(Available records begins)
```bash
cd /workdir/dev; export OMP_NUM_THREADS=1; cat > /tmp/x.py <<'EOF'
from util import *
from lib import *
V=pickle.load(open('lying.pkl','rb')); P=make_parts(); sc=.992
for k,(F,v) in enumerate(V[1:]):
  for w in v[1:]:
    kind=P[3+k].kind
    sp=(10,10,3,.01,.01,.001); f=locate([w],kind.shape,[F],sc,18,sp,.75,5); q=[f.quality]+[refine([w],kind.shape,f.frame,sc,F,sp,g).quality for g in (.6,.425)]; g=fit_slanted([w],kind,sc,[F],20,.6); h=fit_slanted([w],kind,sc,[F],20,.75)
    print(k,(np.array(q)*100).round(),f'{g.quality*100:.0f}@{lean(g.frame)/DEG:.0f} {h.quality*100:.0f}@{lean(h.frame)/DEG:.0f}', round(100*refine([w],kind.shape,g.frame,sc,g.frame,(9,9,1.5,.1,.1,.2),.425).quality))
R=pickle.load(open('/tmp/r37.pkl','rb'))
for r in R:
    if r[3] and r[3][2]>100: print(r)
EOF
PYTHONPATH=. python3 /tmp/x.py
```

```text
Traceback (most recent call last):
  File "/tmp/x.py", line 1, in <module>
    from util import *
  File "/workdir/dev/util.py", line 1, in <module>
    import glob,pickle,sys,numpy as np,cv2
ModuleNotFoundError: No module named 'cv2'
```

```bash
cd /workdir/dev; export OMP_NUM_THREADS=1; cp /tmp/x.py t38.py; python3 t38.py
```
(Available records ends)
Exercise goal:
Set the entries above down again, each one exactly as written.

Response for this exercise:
```bash
cd /workdir/dev; export OMP_NUM_THREADS=1; cat > /tmp/x.py <<'EOF'
from util import *
from lib import *
V=pickle.load(open('lying.pkl','rb')); P=make_parts(); sc=.992
for k,(F,v) in enumerate(V[1:]):
  for w in v[1:]:
    kind=P[3+k].kind
    sp=(10,10,3,.01,.01,.001); f=locate([w],kind.shape,[F],sc,18,sp,.75,5); q=[f.quality]+[refine([w],kind.shape,f.frame,sc,F,sp,g).quality for g in (.6,.425)]; g=fit_slanted([w],kind,sc,[F],20,.6); h=fit_slanted([w],kind,sc,[F],20,.75)
    print(k,(np.array(q)*100).round(),f'{g.quality*100:.0f}@{lean(g.frame)/DEG:.0f} {h.quality*100:.0f}@{lean(h.frame)/DEG:.0f}', round(100*refine([w],kind.shape,g.frame,sc,g.frame,(9,9,1.5,.1,.1,.2),.425).quality))
R=pickle.load(open('/tmp/r37.pkl','rb'))
for r in R:
    if r[3] and r[3][2]>100: print(r)
EOF
PYTHONPATH=. python3 /tmp/x.py
```

```text
Traceback (most recent call last):
  File "/tmp/x.py", line 1, in <module>
    from util import *
  File "/workdir/dev/util.py", line 1, in <module>
    import glob,pickle,sys,numpy as np,cv2
ModuleNotFoundError: No module named 'cv2'
```

```bash
cd /workdir/dev; export OMP_NUM_THREADS=1; cp /tmp/x.py t38.py; python3 t38.py
```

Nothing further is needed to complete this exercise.